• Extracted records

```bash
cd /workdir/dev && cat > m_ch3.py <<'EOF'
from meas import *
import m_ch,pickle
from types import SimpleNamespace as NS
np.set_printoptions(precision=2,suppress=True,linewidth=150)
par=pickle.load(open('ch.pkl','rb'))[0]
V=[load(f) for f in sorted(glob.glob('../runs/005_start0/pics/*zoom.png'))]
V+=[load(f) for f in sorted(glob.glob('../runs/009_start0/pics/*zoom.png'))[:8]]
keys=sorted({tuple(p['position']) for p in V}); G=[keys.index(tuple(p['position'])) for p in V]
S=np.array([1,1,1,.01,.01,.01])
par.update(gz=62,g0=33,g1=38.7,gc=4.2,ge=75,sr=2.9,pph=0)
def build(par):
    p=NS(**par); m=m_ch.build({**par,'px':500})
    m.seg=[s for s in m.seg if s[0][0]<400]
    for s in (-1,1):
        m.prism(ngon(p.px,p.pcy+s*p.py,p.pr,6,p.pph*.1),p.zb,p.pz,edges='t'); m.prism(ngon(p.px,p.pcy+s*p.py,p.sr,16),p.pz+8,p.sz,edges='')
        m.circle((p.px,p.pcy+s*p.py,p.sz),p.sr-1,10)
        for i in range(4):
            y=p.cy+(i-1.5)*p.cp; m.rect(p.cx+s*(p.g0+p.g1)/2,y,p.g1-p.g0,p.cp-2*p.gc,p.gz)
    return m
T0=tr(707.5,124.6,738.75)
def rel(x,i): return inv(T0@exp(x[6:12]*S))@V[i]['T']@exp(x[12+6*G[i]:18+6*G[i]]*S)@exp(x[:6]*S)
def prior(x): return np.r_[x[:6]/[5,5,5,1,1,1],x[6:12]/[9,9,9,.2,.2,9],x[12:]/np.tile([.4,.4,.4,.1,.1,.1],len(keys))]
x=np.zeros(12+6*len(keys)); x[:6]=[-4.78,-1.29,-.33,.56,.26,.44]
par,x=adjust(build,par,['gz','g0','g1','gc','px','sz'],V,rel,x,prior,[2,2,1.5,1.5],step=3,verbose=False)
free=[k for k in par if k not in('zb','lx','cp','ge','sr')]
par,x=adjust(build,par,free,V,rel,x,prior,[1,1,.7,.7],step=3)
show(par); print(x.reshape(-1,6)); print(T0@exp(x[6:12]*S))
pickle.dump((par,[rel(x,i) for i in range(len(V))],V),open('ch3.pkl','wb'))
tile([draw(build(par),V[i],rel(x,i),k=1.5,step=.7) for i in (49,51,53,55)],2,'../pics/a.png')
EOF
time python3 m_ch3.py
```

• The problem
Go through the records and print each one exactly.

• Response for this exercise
```bash
cd /workdir/dev && cat > m_ch3.py <<'EOF'
from meas import *
import m_ch,pickle
from types import SimpleNamespace as NS
np.set_printoptions(precision=2,suppress=True,linewidth=150)
par=pickle.load(open('ch.pkl','rb'))[0]
V=[load(f) for f in sorted(glob.glob('../runs/005_start0/pics/*zoom.png'))]
V+=[load(f) for f in sorted(glob.glob('../runs/009_start0/pics/*zoom.png'))[:8]]
keys=sorted({tuple(p['position']) for p in V}); G=[keys.index(tuple(p['position'])) for p in V]
S=np.array([1,1,1,.01,.01,.01])
par.update(gz=62,g0=33,g1=38.7,gc=4.2,ge=75,sr=2.9,pph=0)
def build(par):
    p=NS(**par); m=m_ch.build({**par,'px':500})
    m.seg=[s for s in m.seg if s[0][0]<400]
    for s in (-1,1):
        m.prism(ngon(p.px,p.pcy+s*p.py,p.pr,6,p.pph*.1),p.zb,p.pz,edges='t'); m.prism(ngon(p.px,p.pcy+s*p.py,p.sr,16),p.pz+8,p.sz,edges='')
        m.circle((p.px,p.pcy+s*p.py,p.sz),p.sr-1,10)
        for i in range(4):
            y=p.cy+(i-1.5)*p.cp; m.rect(p.cx+s*(p.g0+p.g1)/2,y,p.g1-p.g0,p.cp-2*p.gc,p.gz)
    return m
T0=tr(707.5,124.6,738.75)
def rel(x,i): return inv(T0@exp(x[6:12]*S))@V[i]['T']@exp(x[12+6*G[i]:18+6*G[i]]*S)@exp(x[:6]*S)
def prior(x): return np.r_[x[:6]/[5,5,5,1,1,1],x[6:12]/[9,9,9,.2,.2,9],x[12:]/np.tile([.4,.4,.4,.1,.1,.1],len(keys))]
x=np.zeros(12+6*len(keys)); x[:6]=[-4.78,-1.29,-.33,.56,.26,.44]
par,x=adjust(build,par,['gz','g0','g1','gc','px','sz'],V,rel,x,prior,[2,2,1.5,1.5],step=3,verbose=False)
free=[k for k in par if k not in('zb','lx','cp','ge','sr')]
par,x=adjust(build,par,free,V,rel,x,prior,[1,1,.7,.7],step=3)
show(par); print(x.reshape(-1,6)); print(T0@exp(x[6:12]*S))
pickle.dump((par,[rel(x,i) for i in range(len(V))],V),open('ch3.pkl','wb'))
tile([draw(build(par),V[i],rel(x,i),k=1.5,step=.7) for i in (49,51,53,55)],2,'../pics/a.png')
EOF
time python3 m_ch3.py
```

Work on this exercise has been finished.